Overall Survival (OS)	Approximately 4 years	OS among the subjects who received the combination of zilovertamab plus ibrutinib compared with the subjects who received ibrutinib plus placebo.
Overall Safety Profile	Approximately 4 years	Overall safety profile among the subjects who received the combination of zilovertamab plus ibrutinib compared with the subjects who received ibrutinib plus placebo. This would include incidence of treatment-emergent adverse events and laboratory abnormalities.
Complete Response Rate	Approximately 4 years	Assessed by BICR per Lugano Classification Classification among the subjects who received the combination of zilovertamab plus ibrutinib compared with the subjects who received ibrutinib plus placebo.

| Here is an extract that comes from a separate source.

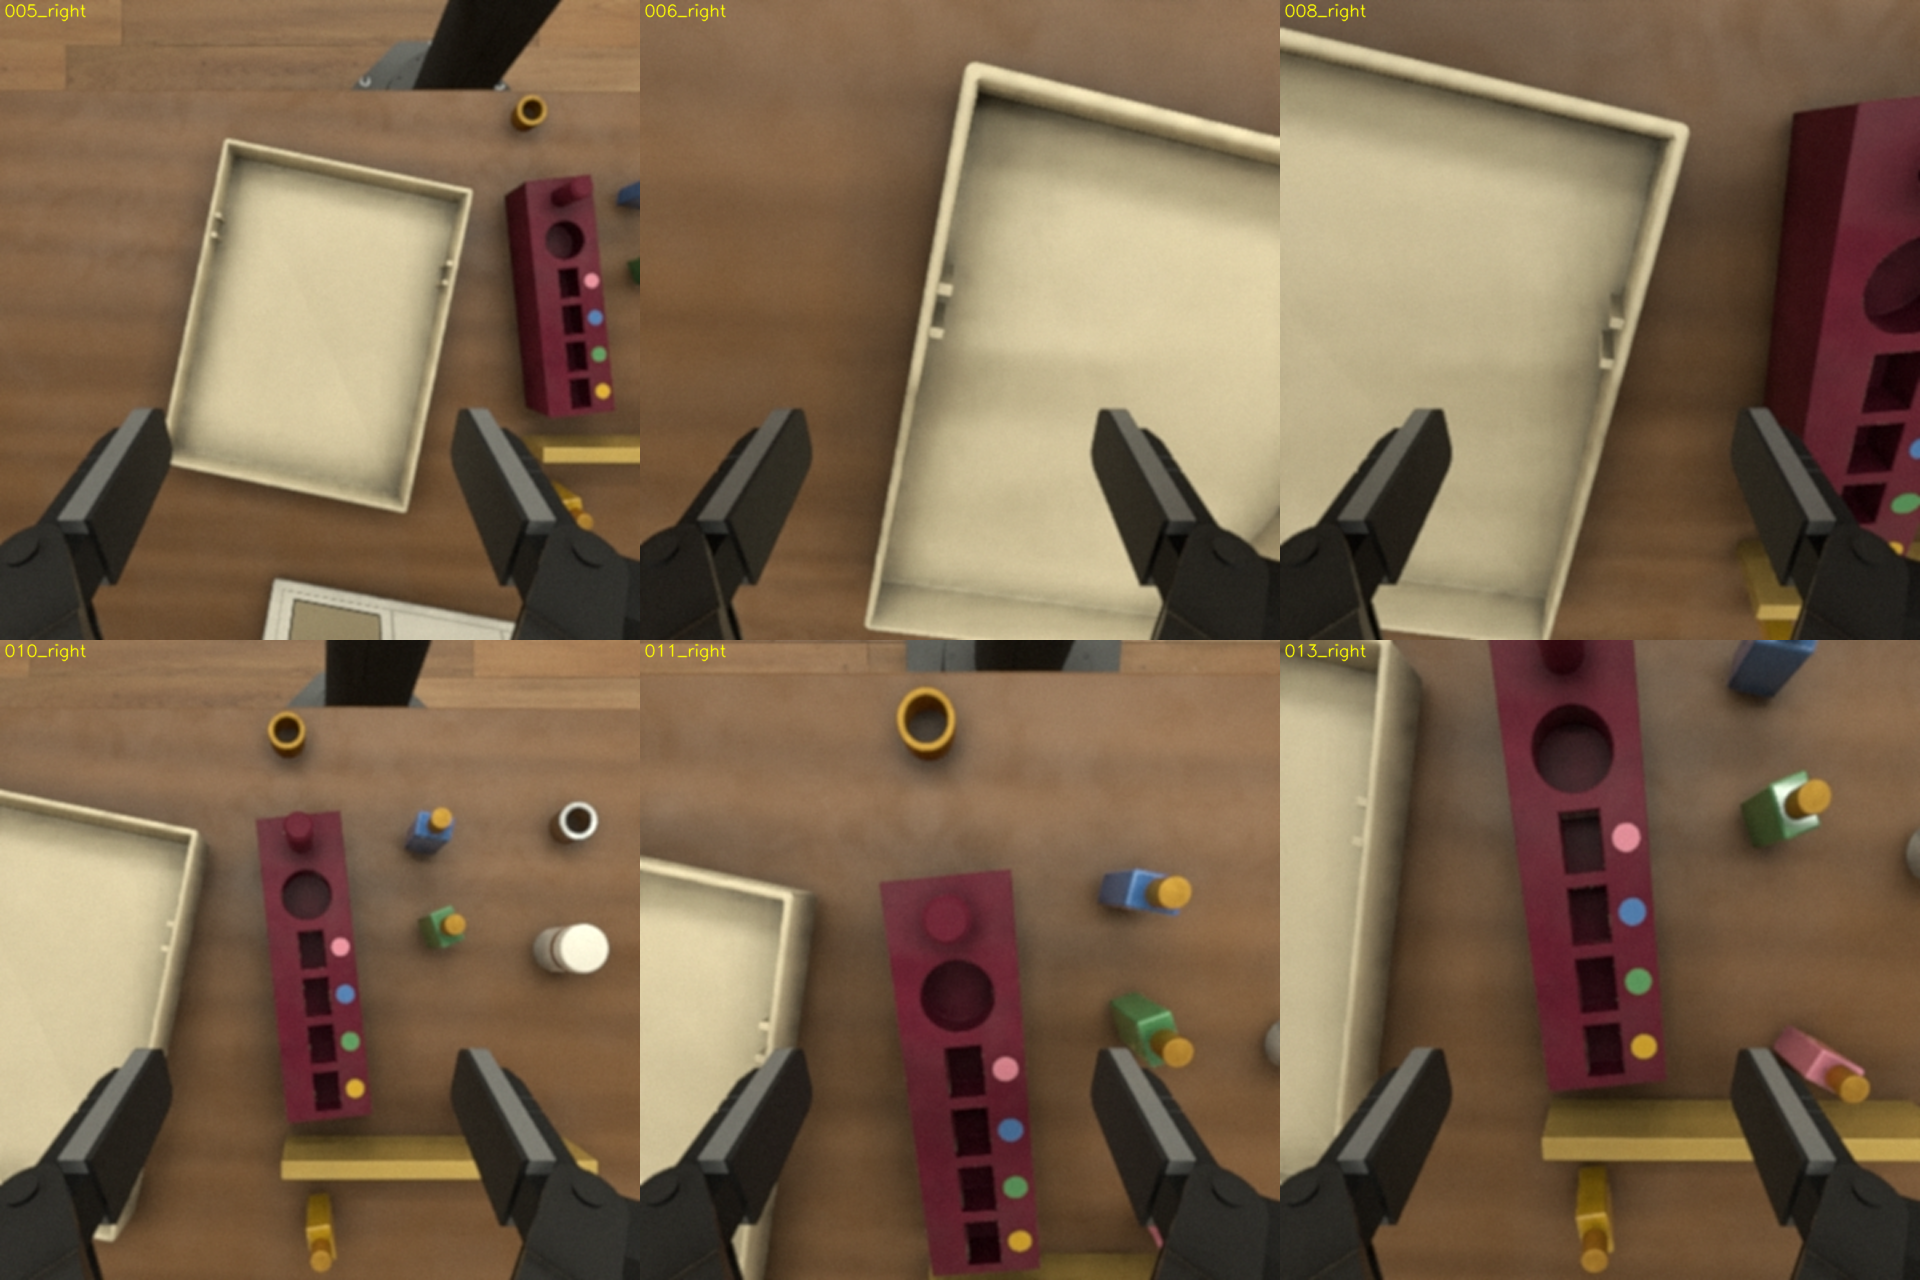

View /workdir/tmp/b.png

Proportion of subjects experiencing Grade 3 to 4 neutrophil count decrease	Approximately 4 years	Proportion of subjects experiencing Grade 3 to 4 neutrophil count decrease among the subjects who received the combination of zilovertamab plus ibrutinib compared with the subjects who received ibrutinib plus placebo based on laboratory abnormalities.